Услышав от доктора, сколько времени займет постоперационная реабилитация, я начал рассказывать ей о прогулках с сенбернаром, из-за которых мне и придется отказаться от ее любезного приглашения под скальпель. Светило, наверно, решило, что мне нужна также помощь врача несколько иного профиля.

Потом уже, советовался с другими специалистами, сопоставлял мнения. Мнения были противоречивы. Наконец один очень опытный невролог определил, что операция мне все ж таки не нужна, может даже и навредить, к тому же сделает меня зависимым. Он очень уважает консультировавшее меня светило, но дело в том, что это светило хирургии именно, и потому «ее взгляд на вас сами понимаете под каким углом». Ура! Свобода! Да здравствует консервативное лечение! «Нет» хирургам и разным прочим патологоанатомам! Но тогда, в начале, напуганный и растерянный я отказался от операции из-за Лондона. (Не дай мне бог абсолютизировать этот опыт, конечно.) Так что, получается, Лондон отвел.

А спину я, в конце концов, закачал. В том числе и всеми моими упражнениями с Лондоном.
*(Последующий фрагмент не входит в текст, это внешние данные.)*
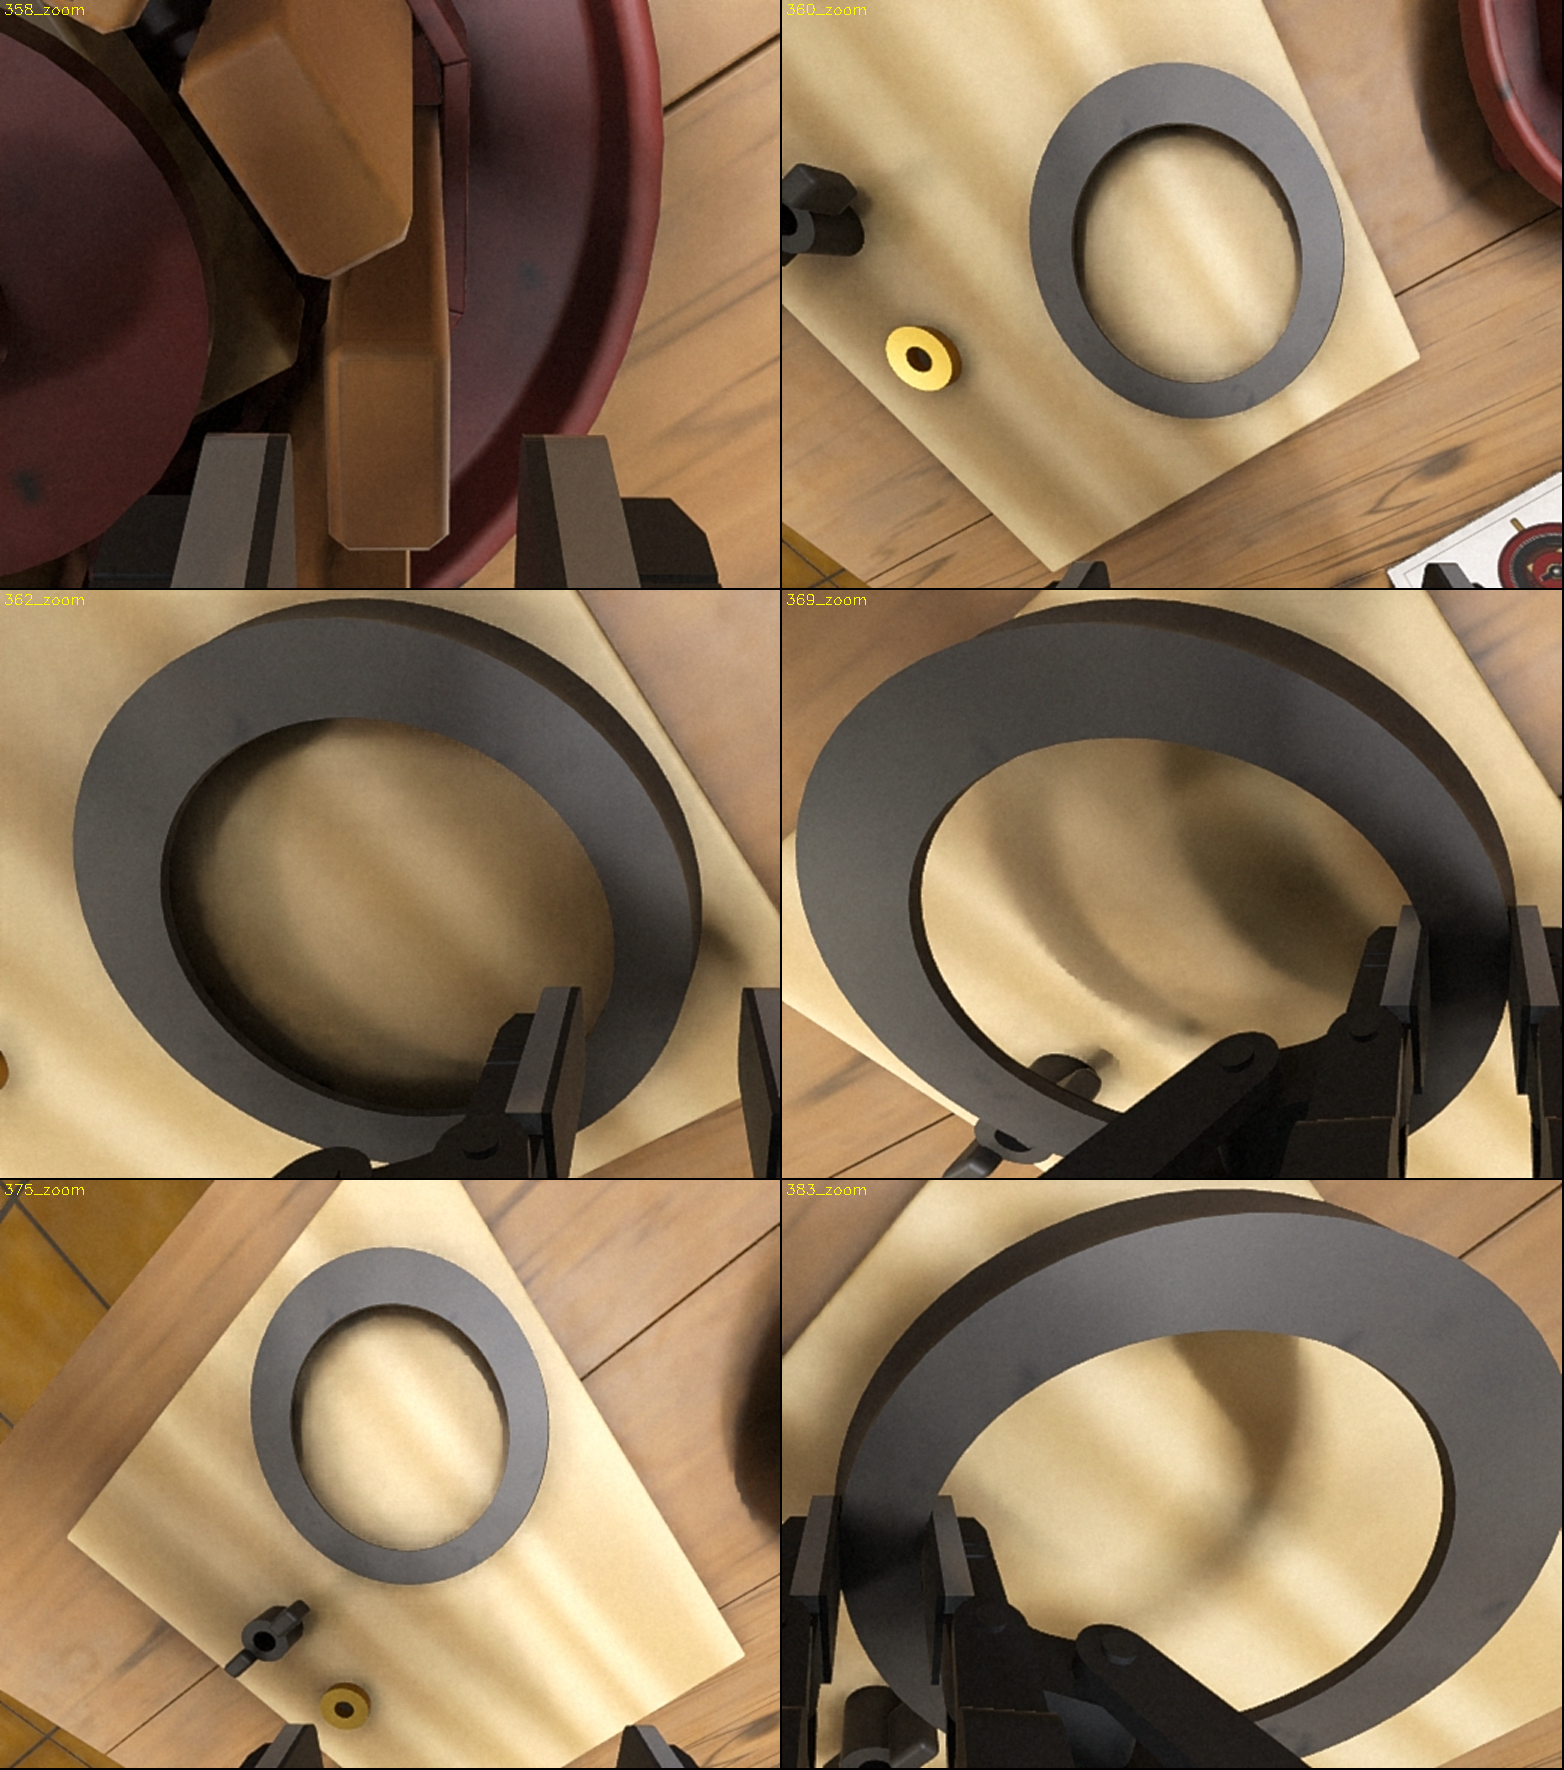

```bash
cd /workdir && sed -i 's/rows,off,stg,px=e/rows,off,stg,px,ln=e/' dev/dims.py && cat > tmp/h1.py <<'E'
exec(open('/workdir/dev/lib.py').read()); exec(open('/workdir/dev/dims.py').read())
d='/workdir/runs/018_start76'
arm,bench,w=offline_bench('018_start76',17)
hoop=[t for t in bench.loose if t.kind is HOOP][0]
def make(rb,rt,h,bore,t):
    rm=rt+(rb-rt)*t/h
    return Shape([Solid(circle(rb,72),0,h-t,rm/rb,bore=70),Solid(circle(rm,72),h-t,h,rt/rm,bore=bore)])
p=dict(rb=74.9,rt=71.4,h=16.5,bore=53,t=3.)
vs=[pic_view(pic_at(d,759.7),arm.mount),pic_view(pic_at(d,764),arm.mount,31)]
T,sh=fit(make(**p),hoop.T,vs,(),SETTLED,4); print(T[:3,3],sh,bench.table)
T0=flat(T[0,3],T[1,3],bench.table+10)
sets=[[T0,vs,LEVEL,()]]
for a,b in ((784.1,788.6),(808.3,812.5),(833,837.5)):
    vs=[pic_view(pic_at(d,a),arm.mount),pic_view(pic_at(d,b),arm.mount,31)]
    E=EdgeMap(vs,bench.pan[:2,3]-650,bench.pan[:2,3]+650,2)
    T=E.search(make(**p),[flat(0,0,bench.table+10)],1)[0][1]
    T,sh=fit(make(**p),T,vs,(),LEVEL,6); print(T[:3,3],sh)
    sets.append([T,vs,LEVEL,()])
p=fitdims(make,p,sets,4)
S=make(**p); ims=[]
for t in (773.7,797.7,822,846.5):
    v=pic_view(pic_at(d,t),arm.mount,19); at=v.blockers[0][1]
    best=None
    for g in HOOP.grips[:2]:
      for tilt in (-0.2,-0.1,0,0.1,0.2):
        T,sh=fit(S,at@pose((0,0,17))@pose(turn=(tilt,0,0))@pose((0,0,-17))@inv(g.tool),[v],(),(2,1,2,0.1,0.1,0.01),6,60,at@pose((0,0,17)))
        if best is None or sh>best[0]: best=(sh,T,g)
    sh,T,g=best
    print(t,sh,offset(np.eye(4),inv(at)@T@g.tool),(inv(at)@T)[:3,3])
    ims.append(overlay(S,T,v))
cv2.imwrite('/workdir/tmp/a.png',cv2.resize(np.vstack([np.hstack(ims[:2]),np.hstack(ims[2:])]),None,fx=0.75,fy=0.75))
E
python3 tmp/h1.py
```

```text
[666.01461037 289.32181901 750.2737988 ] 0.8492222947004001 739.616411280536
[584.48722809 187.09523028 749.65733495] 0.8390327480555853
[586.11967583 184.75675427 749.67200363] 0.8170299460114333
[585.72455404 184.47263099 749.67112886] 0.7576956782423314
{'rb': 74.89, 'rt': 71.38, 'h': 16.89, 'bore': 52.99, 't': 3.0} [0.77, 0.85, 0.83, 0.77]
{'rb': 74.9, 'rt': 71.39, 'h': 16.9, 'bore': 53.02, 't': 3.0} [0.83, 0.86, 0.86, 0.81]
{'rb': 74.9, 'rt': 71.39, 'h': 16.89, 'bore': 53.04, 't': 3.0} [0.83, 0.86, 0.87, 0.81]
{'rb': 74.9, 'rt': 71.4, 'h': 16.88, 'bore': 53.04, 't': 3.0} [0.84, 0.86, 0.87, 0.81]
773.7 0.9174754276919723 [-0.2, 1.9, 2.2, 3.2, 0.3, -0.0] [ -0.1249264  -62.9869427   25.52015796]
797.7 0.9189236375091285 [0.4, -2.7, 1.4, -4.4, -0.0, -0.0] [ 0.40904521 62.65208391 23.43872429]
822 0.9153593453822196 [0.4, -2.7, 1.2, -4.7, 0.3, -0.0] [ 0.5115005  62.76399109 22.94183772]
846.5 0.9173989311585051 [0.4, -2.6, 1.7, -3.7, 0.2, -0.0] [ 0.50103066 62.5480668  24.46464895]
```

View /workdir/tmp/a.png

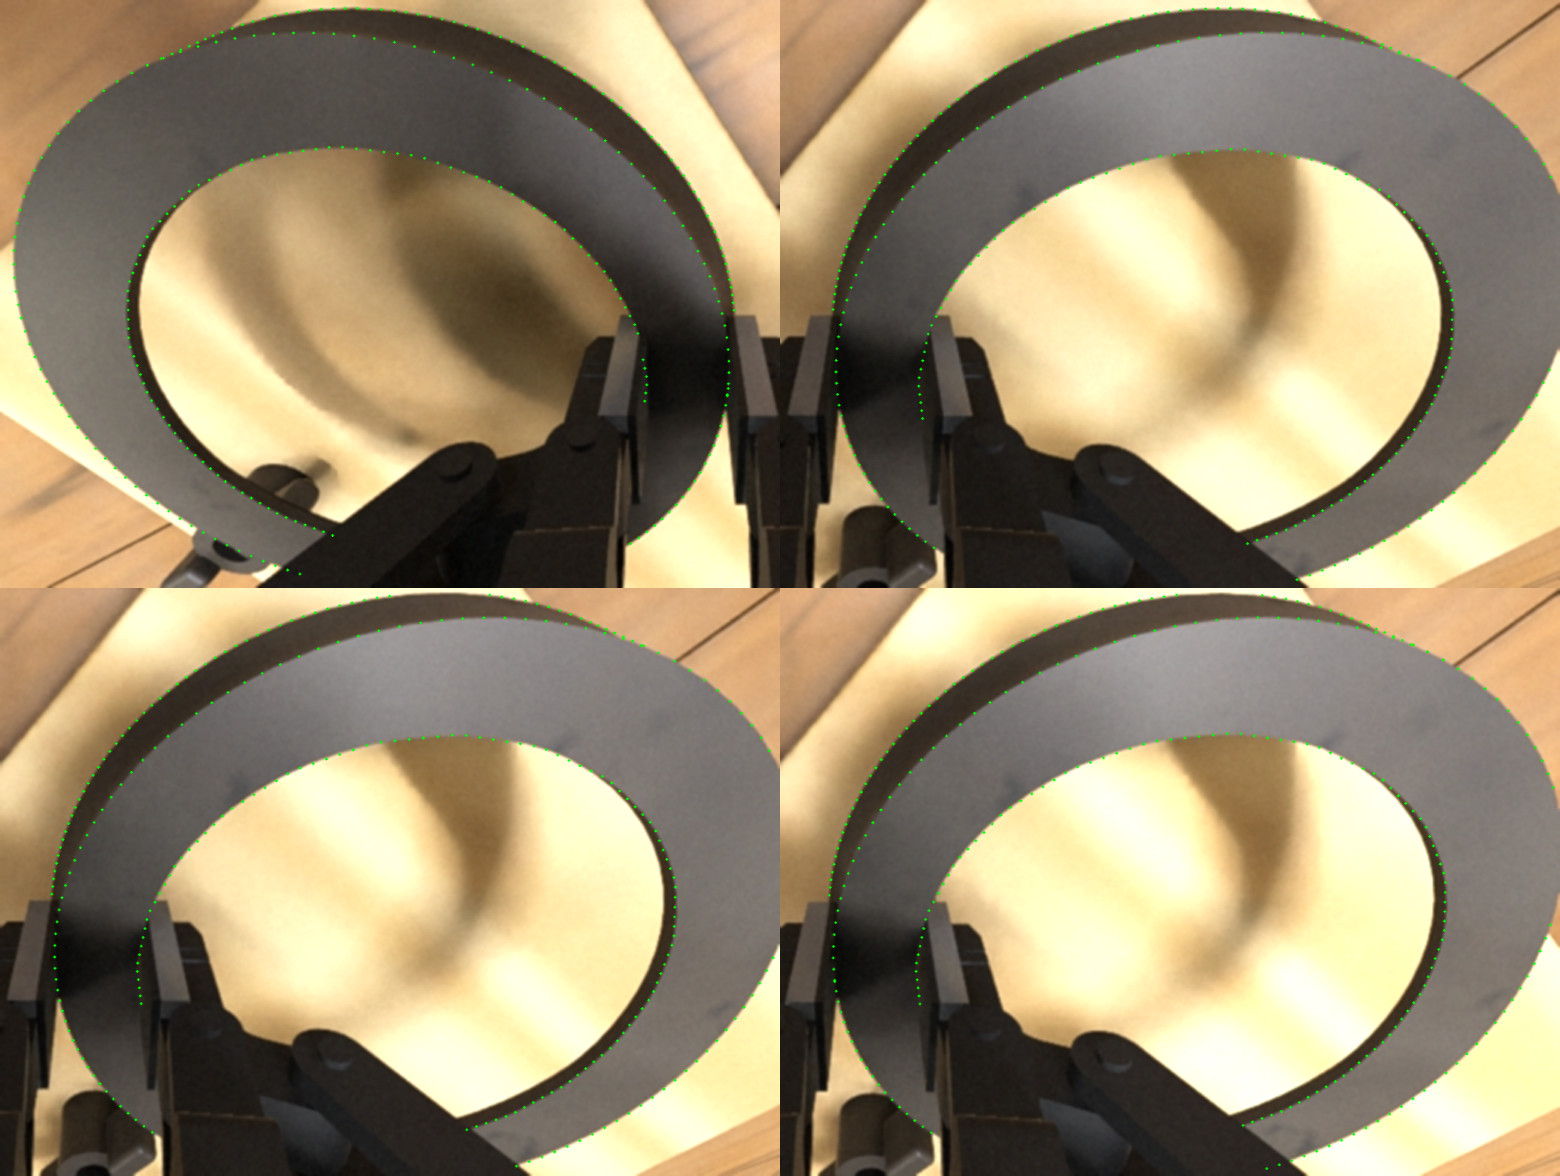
Когда на Лондона уже не действуют команды, уговоры и кусочки сыра, берешь его за ремень шлейки, что укреплен у него на спине (ручка такая получается), и тащишь вперед вместе с шинами, тут уж не до собственного многострадального позвоночника. Лондону становится стыдно, и он снова начинает работать лапами. Но это его чувство стыда все-таки вскоре проходит. Поэтому на вопрос, каким я занимаюсь спортом (никто не спрашивает, правда) с чистой совестью можно было бы отвечать – дог-пуллингом. Скромно умолчав, что я там не в ипостаси дрессировщика только, я там еще и в качестве собачки.